QAOA-based MRMR Algorithm for Feature Selection

As the volume of data for classification tasks in machine learning grows, feature selection plays an increasingly crucial role in enhancing the efficiency and effectiveness of these tasks. Existing classical feature selection algorithms often encounter challenges, such as high computational complexity and vulnerability to local optima. Quantum algorithms have been proposed to overcome these limitations. Here, our work proposes a new approach that combines the Quantum Approximate Optimization Algorithm (QAOA) with the classical feature selection algorithm Maximum Relevance-Minimum Redundancy (MRMR). First, we transform the feature selection problem into the Quadratic Unconstrained Binary Optimization (QUBO) problem. Then, we map the QUBO formulation to Hamiltonian with the Ising model. Finally, we employ QAOA with a shallow circuit to search this Hamiltonian's ground state, which matches the specific solution for feature selection.
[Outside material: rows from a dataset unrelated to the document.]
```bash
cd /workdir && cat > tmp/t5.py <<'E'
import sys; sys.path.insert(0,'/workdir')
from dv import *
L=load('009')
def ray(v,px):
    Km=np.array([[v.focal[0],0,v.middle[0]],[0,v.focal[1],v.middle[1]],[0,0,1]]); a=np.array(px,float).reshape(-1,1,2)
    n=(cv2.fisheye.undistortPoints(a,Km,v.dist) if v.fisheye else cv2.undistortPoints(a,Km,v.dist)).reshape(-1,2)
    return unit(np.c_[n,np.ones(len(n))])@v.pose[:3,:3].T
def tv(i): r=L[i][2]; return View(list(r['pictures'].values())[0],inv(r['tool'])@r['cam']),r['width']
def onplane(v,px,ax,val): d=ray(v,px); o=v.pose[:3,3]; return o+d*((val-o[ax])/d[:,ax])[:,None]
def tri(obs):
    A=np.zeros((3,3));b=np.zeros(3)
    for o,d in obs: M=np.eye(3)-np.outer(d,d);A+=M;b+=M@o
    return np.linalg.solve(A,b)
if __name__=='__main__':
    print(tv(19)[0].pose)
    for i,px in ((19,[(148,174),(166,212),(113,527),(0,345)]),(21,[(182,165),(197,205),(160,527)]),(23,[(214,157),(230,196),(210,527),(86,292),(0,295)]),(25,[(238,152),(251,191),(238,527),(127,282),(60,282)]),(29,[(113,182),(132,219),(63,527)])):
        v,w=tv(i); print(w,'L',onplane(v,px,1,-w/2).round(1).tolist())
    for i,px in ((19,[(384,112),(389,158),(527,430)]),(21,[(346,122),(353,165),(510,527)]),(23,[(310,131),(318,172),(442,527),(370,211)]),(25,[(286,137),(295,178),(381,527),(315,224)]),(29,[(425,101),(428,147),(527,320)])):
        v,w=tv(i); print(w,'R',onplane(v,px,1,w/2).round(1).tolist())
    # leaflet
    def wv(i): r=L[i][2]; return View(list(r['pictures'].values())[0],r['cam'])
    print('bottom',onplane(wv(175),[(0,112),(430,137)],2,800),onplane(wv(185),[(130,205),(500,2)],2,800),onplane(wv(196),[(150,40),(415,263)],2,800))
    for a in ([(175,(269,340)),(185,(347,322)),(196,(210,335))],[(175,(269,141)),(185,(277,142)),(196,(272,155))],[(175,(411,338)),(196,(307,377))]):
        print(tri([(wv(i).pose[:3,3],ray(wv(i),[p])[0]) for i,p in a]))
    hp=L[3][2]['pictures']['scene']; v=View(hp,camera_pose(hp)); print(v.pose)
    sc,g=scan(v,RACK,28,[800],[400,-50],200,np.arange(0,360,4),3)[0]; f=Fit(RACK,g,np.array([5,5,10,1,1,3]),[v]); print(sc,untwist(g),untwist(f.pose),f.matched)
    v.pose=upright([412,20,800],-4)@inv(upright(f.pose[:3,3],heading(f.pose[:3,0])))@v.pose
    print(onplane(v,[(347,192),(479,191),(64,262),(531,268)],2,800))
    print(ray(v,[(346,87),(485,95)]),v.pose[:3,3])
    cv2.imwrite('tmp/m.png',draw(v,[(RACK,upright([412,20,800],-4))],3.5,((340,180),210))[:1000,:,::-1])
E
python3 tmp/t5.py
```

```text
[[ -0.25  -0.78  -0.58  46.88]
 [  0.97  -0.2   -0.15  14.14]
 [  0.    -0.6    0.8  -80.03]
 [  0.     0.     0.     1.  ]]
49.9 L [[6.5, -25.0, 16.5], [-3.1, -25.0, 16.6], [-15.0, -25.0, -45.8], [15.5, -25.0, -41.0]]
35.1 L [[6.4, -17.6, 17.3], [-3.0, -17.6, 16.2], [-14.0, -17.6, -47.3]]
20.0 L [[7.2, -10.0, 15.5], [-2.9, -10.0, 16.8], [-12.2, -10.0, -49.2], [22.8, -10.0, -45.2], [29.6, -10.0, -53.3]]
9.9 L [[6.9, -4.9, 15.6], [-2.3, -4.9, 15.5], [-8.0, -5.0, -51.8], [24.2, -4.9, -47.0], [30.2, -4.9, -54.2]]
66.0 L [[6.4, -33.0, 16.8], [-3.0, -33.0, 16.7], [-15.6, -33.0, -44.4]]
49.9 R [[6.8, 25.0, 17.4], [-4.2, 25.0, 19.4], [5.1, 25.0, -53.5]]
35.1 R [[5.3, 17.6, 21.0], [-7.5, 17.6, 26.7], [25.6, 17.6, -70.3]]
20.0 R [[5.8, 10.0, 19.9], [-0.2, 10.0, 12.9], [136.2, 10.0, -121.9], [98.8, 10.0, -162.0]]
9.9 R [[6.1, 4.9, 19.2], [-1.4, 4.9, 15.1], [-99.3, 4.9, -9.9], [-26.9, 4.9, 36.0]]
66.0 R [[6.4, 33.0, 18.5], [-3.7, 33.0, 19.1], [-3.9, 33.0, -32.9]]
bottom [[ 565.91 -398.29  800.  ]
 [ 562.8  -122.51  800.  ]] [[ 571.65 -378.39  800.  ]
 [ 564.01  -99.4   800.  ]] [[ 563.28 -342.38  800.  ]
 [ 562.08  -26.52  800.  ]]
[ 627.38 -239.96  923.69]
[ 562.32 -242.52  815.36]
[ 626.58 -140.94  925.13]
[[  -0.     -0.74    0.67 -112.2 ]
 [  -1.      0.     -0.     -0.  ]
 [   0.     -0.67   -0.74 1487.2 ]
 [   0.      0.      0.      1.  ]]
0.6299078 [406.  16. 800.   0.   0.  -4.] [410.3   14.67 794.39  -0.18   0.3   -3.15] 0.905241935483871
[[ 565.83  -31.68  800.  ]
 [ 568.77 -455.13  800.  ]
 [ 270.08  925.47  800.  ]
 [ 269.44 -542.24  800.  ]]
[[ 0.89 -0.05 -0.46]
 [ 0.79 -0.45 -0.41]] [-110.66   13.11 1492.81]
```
We conducted numerical experiments on eight real-world datasets for classification tasks from diverse domains, including finance, medicine, and natural hazards. Experiment results suggest that QAOA-selected feature subsets size are typically less than half the complete set while achieving comparable or better classification accuracy than classical MRMR, demonstrating its preference for smaller, more efficient feature subsets.